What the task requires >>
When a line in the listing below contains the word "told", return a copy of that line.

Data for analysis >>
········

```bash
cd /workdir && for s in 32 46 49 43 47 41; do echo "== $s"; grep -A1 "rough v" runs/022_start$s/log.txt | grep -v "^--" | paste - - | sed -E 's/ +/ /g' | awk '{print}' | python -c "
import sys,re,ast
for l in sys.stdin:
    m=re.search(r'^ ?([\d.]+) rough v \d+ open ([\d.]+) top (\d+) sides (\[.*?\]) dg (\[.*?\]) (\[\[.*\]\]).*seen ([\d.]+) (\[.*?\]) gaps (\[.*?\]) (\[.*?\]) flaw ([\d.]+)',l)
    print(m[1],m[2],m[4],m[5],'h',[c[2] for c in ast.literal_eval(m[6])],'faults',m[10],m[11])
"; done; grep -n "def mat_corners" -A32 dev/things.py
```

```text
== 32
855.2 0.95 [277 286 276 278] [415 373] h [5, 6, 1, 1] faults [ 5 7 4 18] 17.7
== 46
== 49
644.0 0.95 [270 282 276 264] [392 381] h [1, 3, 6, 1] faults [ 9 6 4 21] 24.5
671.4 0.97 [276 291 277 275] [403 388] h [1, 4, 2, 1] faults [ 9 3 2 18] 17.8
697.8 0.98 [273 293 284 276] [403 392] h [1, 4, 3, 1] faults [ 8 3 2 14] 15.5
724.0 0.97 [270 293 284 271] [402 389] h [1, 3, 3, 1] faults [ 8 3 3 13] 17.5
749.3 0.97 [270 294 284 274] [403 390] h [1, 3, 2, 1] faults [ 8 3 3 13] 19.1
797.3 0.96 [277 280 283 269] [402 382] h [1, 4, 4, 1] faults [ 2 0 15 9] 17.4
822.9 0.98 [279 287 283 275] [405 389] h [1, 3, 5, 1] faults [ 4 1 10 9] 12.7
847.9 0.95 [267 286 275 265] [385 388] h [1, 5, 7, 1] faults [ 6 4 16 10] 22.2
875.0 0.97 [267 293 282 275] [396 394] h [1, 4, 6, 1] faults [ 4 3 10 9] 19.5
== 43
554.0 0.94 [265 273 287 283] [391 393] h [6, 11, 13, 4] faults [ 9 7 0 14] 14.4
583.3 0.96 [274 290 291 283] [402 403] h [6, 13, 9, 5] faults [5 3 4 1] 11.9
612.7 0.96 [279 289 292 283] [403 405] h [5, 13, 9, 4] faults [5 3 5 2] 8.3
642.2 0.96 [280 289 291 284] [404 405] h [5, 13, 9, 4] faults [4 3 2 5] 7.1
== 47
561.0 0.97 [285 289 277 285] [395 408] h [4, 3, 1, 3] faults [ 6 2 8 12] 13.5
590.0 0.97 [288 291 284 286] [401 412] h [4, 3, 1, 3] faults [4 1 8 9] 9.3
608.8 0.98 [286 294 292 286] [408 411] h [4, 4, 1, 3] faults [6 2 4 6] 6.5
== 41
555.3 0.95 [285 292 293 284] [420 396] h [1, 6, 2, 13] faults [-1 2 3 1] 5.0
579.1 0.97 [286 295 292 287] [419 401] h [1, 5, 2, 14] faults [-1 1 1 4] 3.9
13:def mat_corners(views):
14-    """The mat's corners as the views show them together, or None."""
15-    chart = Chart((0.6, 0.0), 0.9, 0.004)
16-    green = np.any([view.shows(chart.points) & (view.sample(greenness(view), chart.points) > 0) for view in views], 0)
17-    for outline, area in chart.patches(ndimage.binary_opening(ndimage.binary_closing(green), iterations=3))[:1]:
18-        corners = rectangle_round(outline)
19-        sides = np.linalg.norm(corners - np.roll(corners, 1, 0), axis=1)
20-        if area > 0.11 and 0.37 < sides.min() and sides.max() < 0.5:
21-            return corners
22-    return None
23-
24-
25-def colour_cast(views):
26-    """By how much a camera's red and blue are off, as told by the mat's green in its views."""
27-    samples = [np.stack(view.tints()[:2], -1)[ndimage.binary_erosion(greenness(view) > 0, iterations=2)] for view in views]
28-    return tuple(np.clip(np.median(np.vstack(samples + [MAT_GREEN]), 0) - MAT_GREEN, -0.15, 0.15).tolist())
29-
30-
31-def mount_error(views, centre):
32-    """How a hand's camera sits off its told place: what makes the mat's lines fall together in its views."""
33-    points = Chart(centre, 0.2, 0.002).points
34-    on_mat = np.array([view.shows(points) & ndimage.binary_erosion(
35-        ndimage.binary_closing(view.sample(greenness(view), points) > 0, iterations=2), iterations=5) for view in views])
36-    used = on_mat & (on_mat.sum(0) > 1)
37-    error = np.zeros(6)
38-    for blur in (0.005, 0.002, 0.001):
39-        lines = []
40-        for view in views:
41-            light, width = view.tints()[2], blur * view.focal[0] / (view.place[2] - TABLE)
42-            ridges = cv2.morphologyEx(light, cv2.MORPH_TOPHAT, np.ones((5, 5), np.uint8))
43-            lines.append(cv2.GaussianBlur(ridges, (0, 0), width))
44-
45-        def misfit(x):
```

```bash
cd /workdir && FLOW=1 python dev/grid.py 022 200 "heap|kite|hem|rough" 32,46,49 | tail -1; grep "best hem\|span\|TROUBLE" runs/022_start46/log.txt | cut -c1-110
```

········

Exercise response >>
26-    """By how much a camera's red and blue are off, as told by the mat's green in its views."""
32-    """How a hand's camera sits off its told place: what makes the mat's lines fall together in its views."""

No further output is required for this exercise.